Lessons From the Vlogosphere: What Marketers Can Learn From Today's Online Stars
November 14, 2015
The Internet and social media have made it easier than ever to reach an audience. But why does some content go viral while other pieces get overlooked? Quality and subject matter are important — but they may not be the only ingredients you need to seek. In this post, we look for some hints in the successes of popular vloggers (people who create video blogs) and other video-oriented Internet personalities and their strategies for finding and keeping their audiences.
Lesson 1: Create Content That Sets You Apart and Leverage New Platforms
Outstanding creators do more than simply follow trends. They exploit new media and offer something no one else does. Shawn Mendes, now a household name, first grabbed attention on the Vine video service with six-second pop song covers. His popularity on the then-new platform gave him a large following and eventual mainstream music success.
Pioneering a new type of video altogether, Bethany Mota rose to YouTube stardom in 2009 with her "haul" videos, showing off new clothing purchases. Sounds frivolous? Maybe. But Mota helped haul videos take off, and they are now a staple of fashion vloggers. She herself has seven million YouTube followers, a music single and her own clothing line. She routinely offers prizes of clothes and makeup for viewers who share her videos, essentially enlisting the audience to promote her work for her.
So trying new things and thinking outside the box can help win an audience. The next question is how to keep people coming back.

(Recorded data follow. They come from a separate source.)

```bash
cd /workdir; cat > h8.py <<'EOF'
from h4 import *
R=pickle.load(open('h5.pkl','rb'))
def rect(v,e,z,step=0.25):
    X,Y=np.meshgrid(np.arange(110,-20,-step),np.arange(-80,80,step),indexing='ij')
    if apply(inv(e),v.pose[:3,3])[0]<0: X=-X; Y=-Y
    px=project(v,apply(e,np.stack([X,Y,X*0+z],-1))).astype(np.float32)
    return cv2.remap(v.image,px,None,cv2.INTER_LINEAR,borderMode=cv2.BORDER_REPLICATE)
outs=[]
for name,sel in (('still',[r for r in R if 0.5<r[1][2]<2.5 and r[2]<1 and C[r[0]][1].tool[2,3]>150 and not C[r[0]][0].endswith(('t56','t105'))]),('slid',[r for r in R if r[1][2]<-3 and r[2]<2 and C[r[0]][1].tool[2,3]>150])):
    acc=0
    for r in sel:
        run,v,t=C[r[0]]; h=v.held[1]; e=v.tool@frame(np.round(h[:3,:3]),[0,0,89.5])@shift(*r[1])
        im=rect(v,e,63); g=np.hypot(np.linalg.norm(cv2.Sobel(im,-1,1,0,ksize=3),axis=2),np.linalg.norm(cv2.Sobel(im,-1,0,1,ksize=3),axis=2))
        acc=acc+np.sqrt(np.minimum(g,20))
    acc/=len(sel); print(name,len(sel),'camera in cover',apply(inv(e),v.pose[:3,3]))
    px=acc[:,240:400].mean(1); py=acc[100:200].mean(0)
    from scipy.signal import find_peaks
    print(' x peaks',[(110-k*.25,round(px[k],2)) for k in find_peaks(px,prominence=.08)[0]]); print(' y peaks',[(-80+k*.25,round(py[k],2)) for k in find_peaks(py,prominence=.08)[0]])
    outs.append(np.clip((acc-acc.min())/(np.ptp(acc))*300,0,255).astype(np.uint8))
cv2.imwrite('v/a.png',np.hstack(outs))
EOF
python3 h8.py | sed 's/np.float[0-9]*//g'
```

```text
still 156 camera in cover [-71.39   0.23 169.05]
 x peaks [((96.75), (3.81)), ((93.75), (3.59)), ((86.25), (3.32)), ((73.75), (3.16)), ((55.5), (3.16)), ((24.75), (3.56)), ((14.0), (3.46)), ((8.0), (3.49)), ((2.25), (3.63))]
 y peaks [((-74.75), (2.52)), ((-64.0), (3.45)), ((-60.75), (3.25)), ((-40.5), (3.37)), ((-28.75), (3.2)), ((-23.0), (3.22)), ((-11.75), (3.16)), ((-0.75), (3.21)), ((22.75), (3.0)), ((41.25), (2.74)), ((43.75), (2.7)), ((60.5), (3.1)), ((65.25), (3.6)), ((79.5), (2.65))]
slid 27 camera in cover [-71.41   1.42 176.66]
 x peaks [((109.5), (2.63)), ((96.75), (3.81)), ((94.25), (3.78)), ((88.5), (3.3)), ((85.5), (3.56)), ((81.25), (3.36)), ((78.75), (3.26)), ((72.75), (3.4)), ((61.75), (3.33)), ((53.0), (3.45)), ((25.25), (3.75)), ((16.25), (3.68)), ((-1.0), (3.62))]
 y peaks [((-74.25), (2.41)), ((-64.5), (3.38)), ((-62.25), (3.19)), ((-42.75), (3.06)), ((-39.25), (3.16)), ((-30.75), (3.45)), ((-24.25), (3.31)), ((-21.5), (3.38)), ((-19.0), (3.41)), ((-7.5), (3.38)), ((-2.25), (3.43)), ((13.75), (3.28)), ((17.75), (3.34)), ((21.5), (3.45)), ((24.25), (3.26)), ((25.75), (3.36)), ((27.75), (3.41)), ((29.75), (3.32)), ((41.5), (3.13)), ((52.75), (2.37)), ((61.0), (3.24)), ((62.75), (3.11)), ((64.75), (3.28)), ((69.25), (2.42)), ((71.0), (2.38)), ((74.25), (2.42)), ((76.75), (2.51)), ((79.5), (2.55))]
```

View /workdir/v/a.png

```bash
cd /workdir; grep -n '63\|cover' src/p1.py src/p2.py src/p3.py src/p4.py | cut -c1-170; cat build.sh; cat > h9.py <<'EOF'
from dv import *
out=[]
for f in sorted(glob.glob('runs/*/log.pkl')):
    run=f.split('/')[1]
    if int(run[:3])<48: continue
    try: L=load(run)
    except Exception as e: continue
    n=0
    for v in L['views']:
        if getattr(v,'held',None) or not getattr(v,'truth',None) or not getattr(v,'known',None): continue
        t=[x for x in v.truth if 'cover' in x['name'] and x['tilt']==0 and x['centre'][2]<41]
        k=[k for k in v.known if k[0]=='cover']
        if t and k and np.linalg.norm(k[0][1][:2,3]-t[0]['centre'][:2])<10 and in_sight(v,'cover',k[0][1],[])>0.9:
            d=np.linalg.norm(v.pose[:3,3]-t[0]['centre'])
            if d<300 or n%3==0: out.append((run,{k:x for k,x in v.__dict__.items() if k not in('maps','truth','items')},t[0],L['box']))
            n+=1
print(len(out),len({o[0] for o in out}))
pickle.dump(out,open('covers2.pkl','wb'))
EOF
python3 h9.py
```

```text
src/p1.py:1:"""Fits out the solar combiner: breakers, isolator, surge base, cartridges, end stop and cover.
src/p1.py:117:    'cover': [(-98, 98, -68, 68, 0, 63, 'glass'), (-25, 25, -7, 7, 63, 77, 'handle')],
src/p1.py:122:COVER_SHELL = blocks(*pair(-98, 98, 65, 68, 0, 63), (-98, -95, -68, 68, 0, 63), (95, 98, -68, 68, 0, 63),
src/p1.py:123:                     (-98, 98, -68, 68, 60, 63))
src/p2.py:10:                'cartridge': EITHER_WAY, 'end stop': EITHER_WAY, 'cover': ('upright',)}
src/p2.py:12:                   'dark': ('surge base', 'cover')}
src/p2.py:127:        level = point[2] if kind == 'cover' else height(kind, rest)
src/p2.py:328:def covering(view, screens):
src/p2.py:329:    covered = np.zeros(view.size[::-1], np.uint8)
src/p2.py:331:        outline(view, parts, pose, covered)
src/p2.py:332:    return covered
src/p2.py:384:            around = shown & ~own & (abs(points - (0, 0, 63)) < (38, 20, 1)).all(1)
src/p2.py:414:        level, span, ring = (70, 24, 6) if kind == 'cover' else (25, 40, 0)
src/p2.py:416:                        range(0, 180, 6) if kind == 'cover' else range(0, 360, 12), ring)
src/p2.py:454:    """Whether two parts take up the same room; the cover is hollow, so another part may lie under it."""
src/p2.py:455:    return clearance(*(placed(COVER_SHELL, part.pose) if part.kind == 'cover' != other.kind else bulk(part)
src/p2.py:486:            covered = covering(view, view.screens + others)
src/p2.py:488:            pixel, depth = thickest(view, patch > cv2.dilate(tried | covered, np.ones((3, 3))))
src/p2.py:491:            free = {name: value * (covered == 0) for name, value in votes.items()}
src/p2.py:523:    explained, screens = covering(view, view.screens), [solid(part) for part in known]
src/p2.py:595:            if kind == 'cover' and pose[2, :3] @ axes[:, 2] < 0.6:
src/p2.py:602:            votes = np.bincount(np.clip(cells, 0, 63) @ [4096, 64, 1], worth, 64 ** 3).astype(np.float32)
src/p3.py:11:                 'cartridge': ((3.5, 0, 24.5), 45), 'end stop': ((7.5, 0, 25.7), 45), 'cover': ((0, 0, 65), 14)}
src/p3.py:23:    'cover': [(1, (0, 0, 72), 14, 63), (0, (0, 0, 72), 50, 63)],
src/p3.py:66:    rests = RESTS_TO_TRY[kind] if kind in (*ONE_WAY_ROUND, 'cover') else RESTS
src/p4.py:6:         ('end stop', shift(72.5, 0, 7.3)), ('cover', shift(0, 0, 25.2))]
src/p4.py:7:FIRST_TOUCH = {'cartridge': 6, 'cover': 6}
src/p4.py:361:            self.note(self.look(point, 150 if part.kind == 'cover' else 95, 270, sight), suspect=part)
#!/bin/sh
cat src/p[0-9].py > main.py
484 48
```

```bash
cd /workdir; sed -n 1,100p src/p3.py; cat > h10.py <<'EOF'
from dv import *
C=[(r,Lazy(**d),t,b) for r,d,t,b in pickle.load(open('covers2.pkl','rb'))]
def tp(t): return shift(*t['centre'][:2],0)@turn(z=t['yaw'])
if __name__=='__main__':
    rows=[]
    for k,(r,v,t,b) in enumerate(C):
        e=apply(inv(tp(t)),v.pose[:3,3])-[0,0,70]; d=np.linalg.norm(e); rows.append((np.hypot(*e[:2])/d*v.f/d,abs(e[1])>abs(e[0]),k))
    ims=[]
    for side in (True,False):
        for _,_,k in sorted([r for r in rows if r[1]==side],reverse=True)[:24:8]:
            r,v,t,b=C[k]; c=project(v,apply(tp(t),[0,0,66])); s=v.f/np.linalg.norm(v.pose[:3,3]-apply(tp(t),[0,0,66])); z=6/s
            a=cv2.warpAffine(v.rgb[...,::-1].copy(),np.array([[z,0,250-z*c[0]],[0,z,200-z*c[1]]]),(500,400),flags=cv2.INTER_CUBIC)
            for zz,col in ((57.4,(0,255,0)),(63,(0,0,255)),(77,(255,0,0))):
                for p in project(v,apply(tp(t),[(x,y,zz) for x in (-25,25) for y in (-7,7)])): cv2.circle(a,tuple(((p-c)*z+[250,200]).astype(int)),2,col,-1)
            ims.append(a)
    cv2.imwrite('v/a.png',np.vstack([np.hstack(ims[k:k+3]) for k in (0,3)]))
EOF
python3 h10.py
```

Lesson 2: Listen to Feedback and Give Your Audience What It Wants
In the corporate world, "feedback" is often synonymous with customer problems or complaints. But having the courage to engage your audience in a dialogue can yield powerful results. Many YouTube stars have proven this by inviting their audience to get more and more involved in video creation.
The most subscribed and viewed female YouTube creator is Jenna Mourey. Better known by her screen name, "Jenna Marbles," she has won fans for comedic tutorials like "How to Trick People Into Thinking You're Good Looking." But there are lots of comedians on YouTube. So what makes Mourey special?
It’s partly her interaction with fans that sets her apart. Mourey solicits and fulfills video requests, answers questions and occasionally makes videos that are serious and personal. She also never admits to having "fans," just "Internet friends".
Canadian YouTuber Michael Santoro is best known for his "Top 10" and "Amazing Facts" segments, but his first videos were mostly skits and vlogs. As his channel got more popular, he realized that his educational videos were watched more than any others, and responded to his audience, producing educational content exclusively. His videos currently have more than 490 million views. Watching the numbers and seeing what your audience responds to pays off.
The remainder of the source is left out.